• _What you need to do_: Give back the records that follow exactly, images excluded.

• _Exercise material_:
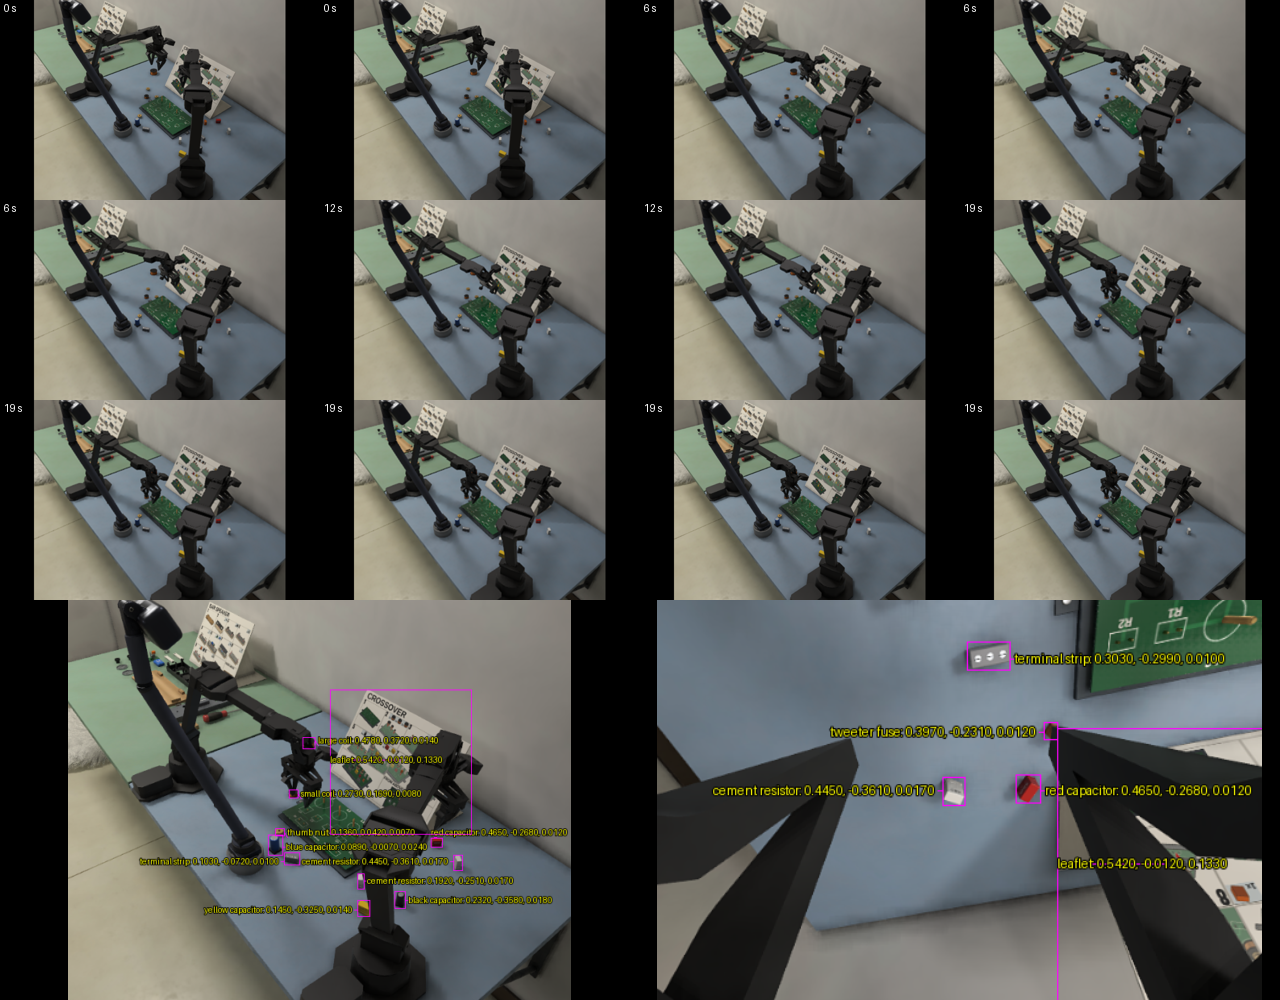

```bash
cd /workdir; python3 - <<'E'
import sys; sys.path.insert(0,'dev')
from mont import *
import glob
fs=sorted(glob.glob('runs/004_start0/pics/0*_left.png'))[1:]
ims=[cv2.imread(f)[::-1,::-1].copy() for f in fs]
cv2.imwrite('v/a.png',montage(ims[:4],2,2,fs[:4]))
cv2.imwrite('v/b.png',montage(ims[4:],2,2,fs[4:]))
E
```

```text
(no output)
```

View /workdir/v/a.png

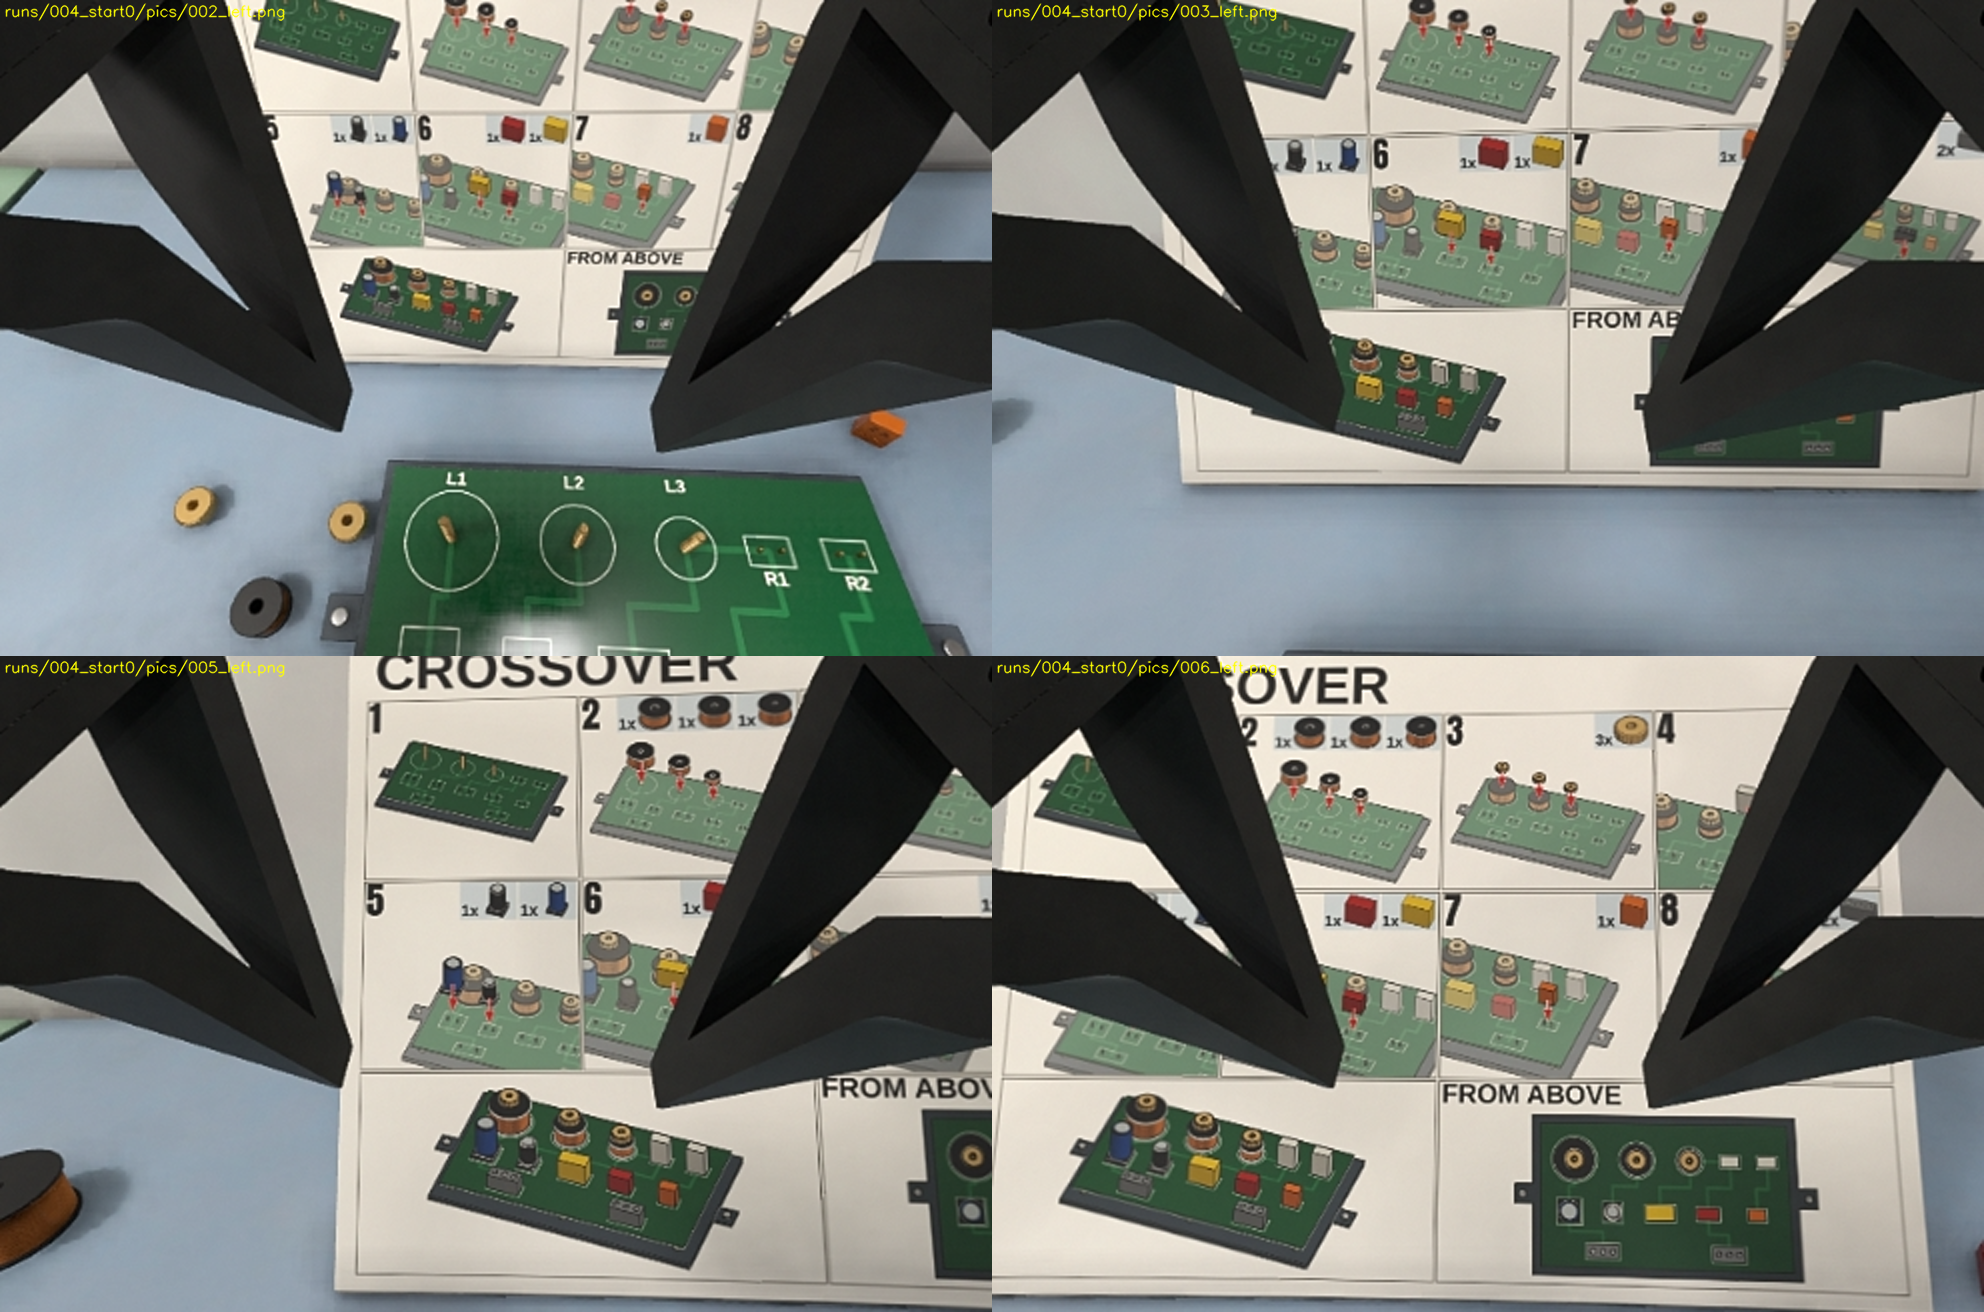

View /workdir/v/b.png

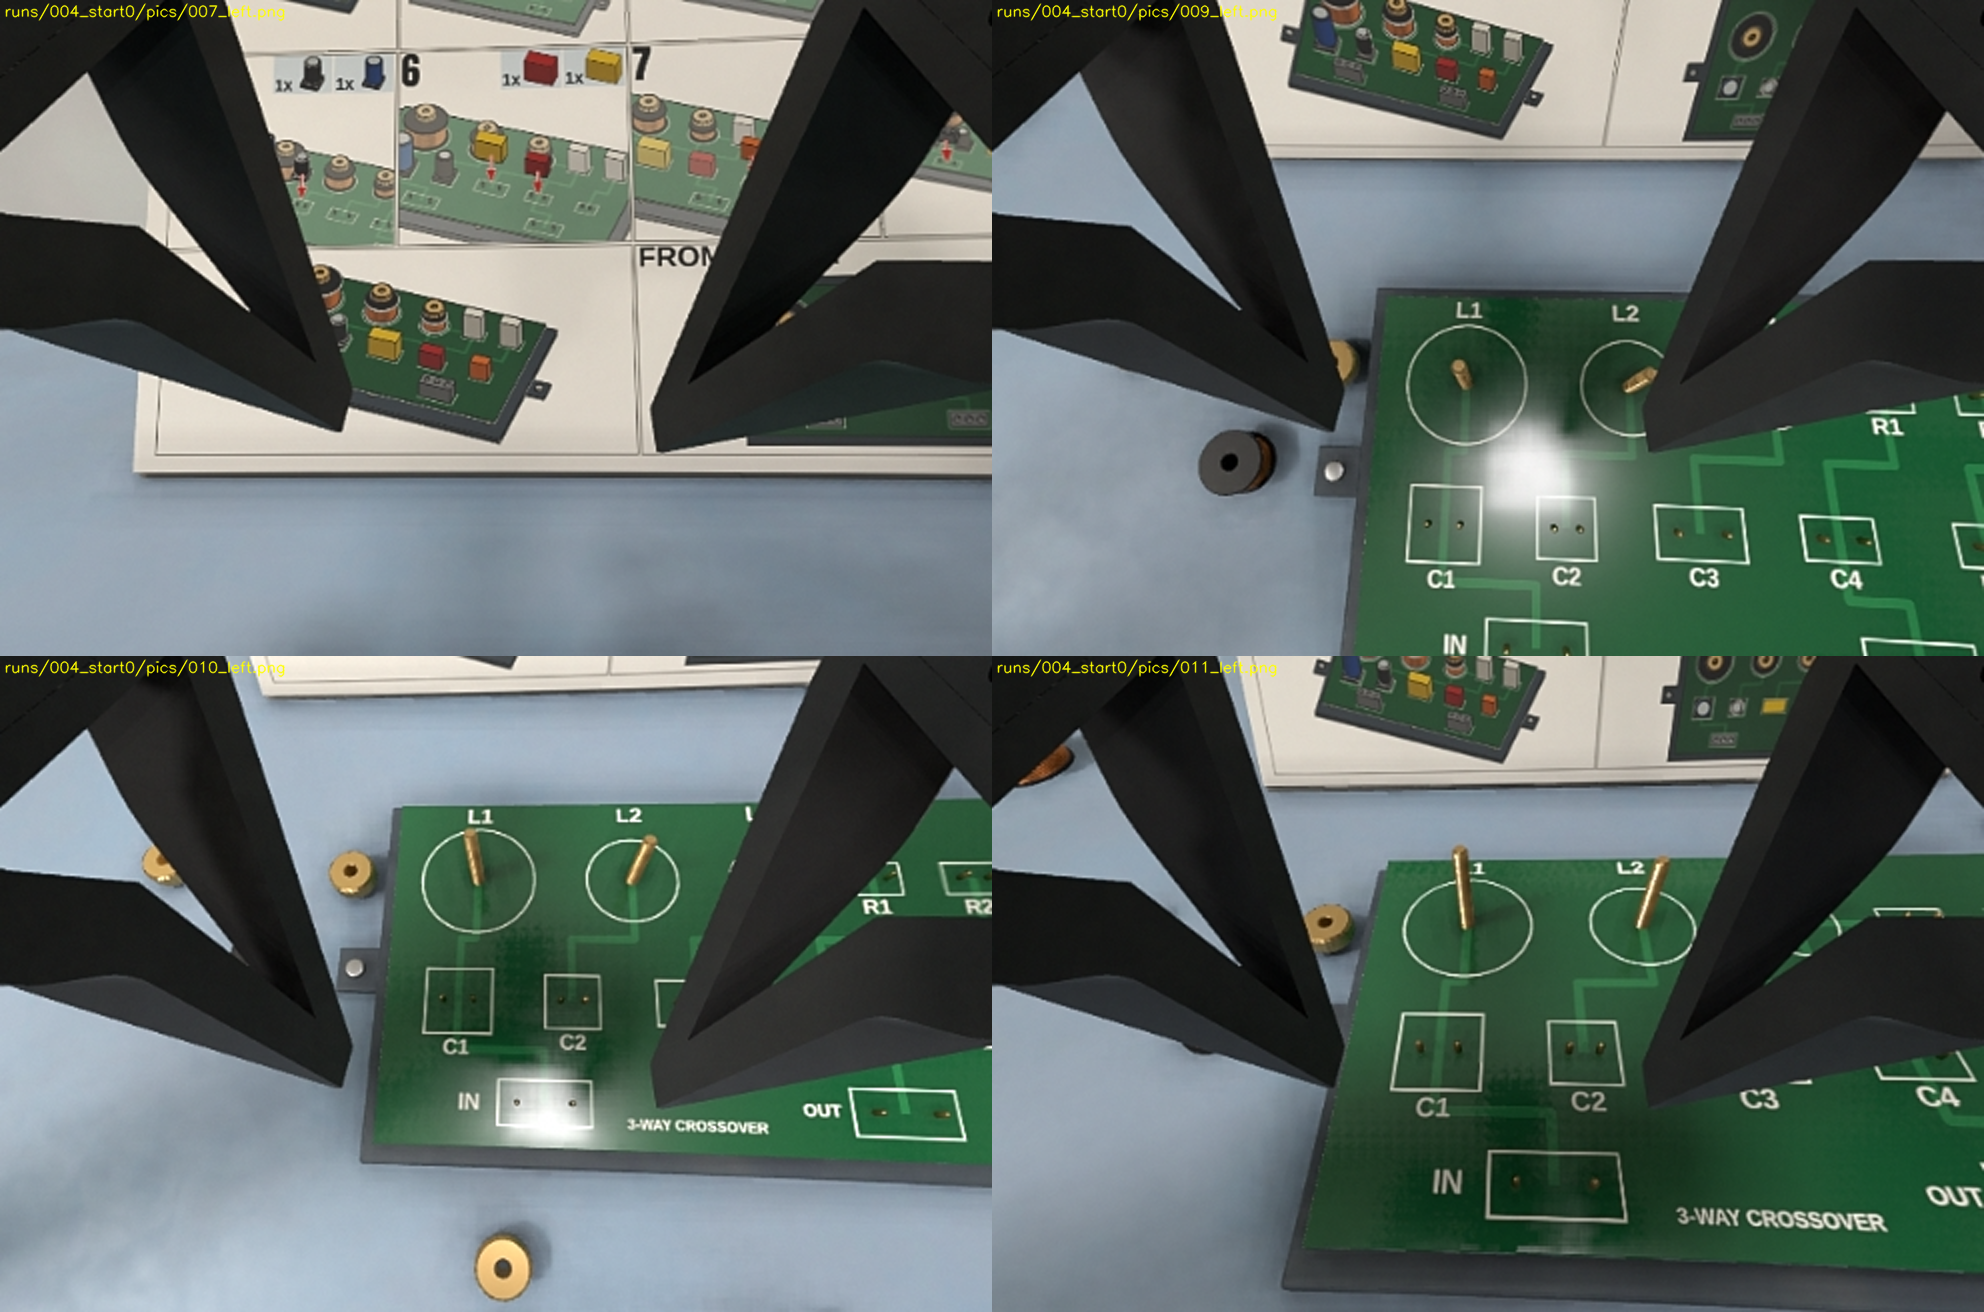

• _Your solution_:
```bash
cd /workdir; python3 - <<'E'
import sys; sys.path.insert(0,'dev')
from mont import *
import glob
fs=sorted(glob.glob('runs/004_start0/pics/0*_left.png'))[1:]
ims=[cv2.imread(f)[::-1,::-1].copy() for f in fs]
cv2.imwrite('v/a.png',montage(ims[:4],2,2,fs[:4]))
cv2.imwrite('v/b.png',montage(ims[4:],2,2,fs[4:]))
E
```

```text
(no output)
```

View /workdir/v/a.png


View /workdir/v/b.png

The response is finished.